Powerful-mayor model carries risks

I lived in Cleveland Heights from 2006 to 2014. Moving here from a small town in the Pacific Northwest, I could not believe my good fortune in winding up in a community where there were more progressive, ethical leaders running for city council than open seats.

Cleveland Heights has a long history of engaged citizens and robust nonprofit organizations fighting for open housing, nondiscriminatory practices and preservation of the community’s unique character.

So there seems something off to me in the characterization of Cleveland Heights as a town in dire need of an immediate change in government structure.

Cleveland Heights has challenges like all aging inner-ring suburbs in a region hemorrhaging population, but we need to consider whether advocates for a strong-mayor system have misdiagnosed the problem and offered up the wrong solution.

I’ve lived in the city of Cleveland for four years. I invite anyone who believes a strong-mayor system will result in more accountability to come visit me in Ward 4.

Perhaps you know of my city councilman, Ken Johnson. The Plain Dealer has written about how Johnson neglects his constituents and rips off the taxpayers (and has for decades) with absolutely no accountability from the mayor.

A strong-mayor system in Cleveland did not prevent the negligent hiring of a terminated police officer who went on to kill Tamir Rice.

It did not prevent the mayor (re-elected to another term four-months later) from rehiring Judge Lance Mason, previously convicted of felonious domestic violence, as a city administrator.

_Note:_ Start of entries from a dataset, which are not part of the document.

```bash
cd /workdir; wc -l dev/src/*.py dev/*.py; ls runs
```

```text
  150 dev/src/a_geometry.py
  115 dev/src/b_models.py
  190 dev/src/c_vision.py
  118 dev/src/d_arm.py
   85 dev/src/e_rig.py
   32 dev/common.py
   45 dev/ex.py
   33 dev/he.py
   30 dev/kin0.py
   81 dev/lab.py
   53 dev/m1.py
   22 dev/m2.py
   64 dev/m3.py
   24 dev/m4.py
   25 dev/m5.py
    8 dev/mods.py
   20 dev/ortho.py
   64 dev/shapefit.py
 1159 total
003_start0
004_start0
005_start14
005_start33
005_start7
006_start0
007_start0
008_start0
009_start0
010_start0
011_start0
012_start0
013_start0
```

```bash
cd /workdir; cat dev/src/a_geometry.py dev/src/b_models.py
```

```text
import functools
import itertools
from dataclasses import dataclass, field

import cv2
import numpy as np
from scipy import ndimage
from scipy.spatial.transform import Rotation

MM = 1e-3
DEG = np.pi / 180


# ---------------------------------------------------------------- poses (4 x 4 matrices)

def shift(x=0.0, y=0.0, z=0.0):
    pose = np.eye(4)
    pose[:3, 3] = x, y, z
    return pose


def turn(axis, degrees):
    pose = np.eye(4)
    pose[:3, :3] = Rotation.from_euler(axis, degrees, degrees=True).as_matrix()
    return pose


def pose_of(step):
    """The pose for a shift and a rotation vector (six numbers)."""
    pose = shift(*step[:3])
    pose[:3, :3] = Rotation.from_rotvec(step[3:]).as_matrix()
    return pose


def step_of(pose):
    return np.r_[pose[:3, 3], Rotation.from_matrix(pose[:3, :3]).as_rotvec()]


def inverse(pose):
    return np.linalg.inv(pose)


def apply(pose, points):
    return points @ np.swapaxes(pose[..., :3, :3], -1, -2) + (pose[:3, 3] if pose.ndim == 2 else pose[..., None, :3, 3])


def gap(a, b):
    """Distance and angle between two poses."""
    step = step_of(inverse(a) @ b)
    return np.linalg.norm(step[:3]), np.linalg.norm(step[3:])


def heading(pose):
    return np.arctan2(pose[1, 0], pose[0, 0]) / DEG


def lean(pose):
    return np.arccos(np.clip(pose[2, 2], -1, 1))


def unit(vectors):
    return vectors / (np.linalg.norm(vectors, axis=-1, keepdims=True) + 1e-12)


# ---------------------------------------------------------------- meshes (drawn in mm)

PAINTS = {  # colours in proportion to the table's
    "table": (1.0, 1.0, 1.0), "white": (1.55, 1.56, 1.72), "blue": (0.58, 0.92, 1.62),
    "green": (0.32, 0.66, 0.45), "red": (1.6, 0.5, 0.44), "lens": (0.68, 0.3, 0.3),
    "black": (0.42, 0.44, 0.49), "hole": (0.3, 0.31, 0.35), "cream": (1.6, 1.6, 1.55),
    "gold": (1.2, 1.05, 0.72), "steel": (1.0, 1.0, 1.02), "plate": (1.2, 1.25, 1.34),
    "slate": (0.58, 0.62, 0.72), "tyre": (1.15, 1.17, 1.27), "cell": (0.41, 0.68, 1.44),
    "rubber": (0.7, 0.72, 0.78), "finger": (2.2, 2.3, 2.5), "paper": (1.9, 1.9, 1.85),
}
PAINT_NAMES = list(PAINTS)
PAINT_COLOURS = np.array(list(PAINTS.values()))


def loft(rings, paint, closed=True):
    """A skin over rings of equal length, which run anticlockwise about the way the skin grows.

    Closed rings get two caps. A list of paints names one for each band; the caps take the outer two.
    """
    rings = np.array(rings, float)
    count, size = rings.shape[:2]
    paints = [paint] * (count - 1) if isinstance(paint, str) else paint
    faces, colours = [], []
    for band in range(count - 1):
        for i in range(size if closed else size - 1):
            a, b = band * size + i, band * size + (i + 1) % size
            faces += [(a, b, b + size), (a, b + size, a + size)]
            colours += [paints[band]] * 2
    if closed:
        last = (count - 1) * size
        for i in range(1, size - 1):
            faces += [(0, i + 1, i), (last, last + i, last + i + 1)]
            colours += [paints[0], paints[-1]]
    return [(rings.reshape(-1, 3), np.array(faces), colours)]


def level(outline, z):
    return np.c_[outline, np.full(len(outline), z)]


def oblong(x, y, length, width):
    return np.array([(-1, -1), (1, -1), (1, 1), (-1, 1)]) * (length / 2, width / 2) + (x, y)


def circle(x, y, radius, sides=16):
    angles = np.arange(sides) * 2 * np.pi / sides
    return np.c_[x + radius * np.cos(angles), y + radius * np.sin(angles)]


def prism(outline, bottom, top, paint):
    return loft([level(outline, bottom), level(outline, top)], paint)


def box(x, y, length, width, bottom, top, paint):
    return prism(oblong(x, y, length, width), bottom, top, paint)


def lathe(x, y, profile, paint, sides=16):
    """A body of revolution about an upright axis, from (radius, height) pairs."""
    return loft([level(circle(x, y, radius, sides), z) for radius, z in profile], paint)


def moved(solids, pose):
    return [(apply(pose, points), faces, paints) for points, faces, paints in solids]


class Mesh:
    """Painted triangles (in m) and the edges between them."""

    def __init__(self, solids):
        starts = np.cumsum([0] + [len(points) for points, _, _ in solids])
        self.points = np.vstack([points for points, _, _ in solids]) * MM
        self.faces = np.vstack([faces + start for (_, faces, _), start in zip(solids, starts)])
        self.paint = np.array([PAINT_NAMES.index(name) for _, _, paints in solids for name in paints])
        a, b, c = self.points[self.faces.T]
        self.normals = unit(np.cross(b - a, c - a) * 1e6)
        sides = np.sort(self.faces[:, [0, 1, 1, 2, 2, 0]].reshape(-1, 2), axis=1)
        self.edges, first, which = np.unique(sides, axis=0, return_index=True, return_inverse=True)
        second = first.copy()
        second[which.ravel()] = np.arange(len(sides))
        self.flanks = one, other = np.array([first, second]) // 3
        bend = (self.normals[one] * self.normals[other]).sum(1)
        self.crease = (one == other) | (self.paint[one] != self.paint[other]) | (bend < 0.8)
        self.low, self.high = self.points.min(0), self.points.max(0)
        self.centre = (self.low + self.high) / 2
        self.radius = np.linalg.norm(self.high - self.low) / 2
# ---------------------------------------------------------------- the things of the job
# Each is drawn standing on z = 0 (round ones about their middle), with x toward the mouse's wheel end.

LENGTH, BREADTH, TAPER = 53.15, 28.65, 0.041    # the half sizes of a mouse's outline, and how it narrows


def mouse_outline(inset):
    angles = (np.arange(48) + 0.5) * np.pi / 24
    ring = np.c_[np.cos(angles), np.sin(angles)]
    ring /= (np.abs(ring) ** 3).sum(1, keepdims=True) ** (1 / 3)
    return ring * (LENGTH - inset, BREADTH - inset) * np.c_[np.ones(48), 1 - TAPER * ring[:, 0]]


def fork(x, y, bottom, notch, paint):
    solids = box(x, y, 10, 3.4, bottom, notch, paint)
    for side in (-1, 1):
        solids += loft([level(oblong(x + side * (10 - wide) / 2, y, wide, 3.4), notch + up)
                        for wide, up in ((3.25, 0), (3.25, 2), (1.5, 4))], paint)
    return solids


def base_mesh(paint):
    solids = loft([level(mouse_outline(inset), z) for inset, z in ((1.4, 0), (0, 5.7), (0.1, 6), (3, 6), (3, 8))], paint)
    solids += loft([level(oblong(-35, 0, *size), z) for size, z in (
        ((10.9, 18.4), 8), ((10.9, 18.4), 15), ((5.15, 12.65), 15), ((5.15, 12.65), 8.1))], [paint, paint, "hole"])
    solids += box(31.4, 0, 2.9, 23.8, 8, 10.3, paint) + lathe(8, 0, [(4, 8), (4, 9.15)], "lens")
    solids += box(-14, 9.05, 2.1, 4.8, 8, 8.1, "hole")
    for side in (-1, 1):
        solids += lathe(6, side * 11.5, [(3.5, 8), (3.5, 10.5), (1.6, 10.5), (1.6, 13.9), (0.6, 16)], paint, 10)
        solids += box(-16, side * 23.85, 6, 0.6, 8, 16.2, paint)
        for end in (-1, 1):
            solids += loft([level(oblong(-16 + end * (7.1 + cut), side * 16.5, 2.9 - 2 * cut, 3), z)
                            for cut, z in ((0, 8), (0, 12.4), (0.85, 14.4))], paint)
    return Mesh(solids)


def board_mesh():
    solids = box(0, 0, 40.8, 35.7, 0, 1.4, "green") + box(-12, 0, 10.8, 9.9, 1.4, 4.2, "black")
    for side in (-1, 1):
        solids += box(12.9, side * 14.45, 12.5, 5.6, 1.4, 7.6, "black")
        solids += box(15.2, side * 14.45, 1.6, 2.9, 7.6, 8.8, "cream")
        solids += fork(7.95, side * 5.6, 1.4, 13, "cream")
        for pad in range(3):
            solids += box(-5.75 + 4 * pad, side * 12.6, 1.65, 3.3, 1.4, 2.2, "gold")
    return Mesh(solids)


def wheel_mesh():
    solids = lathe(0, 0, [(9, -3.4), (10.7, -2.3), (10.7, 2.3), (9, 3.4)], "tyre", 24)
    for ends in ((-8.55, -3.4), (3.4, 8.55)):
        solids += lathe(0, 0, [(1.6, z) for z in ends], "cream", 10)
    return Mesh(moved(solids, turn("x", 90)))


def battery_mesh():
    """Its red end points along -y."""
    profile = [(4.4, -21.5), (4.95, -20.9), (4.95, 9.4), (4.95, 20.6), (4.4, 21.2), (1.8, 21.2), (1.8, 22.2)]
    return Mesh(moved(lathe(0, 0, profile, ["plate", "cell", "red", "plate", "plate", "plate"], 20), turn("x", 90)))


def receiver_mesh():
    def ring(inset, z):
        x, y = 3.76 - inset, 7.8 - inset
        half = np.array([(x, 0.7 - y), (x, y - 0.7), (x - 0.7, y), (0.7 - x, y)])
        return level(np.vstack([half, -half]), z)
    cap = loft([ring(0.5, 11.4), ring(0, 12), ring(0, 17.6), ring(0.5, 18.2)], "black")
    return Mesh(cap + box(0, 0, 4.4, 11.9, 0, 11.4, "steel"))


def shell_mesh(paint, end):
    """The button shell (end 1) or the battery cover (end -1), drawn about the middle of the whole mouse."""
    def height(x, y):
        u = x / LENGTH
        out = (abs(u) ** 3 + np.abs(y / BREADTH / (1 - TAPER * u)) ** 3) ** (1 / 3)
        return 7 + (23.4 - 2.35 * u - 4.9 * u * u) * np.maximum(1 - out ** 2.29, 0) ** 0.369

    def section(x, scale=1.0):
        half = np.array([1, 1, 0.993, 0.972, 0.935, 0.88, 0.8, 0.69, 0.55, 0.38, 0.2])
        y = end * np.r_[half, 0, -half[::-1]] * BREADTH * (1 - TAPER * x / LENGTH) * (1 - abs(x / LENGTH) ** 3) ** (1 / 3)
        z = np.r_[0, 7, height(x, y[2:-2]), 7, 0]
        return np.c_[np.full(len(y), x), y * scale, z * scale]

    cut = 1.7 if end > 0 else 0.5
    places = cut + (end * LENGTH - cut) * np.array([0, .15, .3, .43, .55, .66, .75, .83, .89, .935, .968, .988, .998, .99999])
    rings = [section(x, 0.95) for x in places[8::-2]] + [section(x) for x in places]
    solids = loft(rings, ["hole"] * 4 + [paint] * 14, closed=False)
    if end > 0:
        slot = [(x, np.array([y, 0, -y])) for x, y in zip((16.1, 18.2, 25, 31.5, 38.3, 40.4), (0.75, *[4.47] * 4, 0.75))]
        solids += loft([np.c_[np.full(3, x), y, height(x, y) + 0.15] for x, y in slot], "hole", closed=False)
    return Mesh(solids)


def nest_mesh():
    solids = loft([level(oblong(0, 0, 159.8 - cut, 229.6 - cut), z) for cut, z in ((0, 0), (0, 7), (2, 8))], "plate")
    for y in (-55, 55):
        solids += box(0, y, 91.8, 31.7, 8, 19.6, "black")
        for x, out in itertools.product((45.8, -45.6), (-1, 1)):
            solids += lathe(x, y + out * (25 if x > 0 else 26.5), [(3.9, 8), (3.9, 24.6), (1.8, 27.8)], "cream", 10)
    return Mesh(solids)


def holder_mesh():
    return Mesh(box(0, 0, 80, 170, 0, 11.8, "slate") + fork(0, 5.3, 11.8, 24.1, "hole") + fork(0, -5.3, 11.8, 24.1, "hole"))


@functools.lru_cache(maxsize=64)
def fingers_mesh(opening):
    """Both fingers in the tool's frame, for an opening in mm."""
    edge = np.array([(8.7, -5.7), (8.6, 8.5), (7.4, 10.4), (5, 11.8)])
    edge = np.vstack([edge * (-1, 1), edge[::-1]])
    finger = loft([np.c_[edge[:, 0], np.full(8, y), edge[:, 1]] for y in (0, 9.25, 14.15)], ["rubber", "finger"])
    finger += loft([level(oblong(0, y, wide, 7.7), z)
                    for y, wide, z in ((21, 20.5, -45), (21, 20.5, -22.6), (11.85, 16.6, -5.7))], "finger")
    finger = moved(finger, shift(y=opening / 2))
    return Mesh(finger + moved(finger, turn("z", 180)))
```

He went on to brutally murder his wife.

Nor did a strong-mayor system prevent East Cleveland from losing population and jobs, and declaring bankruptcy.

I know there are examples of well-run cities under both systems of governance, but these are cautionary tales very close to home.

Let’s assume, for argument, that the issues raised by proponents of change—an incompetent former city manager, an ill-considered proposal for water privatization—have merit. These problems can be addressed through existing checks and balances.

Council can terminate a city manager at any time. Election of Cleveland Heights City Council members occurs every two years, allowing voters to replace under-performing representatives.

Under the proposed strong-mayor model, the mayor is up for election every four years, offering less accountability, not more.

City council appointed a Charter Review Commission to study what form of governance was in the best interests of the people living in Cleveland Heights.

The commission spent 16 months on this process! Its members looked at the research, heard testimony, and considered options and improvements to the existing system.

By an overwhelming majority, the non-partisan members of the commission elected to keep the current system in place, with improvements including additional ethical requirements for elected officials and staff.

The advocates for a strong mayor had their say. They just didn’t get their way.

I urge Cleveland Heights voters to do their homework and consider whether a rebalancing of the checks and balances in favor of a powerful mayor is in the best interests of their city.

What I fear for Cleveland Heights is a culture of corruption, which historically comes with politicized one-party rule. Watch out, citizens of Cleveland Heights.  

Jessica Schreiber

Jessica Schreiber is a retired attorney, and former FutureHeights board member who also served on the board of Home Repair Resource Center. She is a former volunteer editor and contributor to the Heights Observer.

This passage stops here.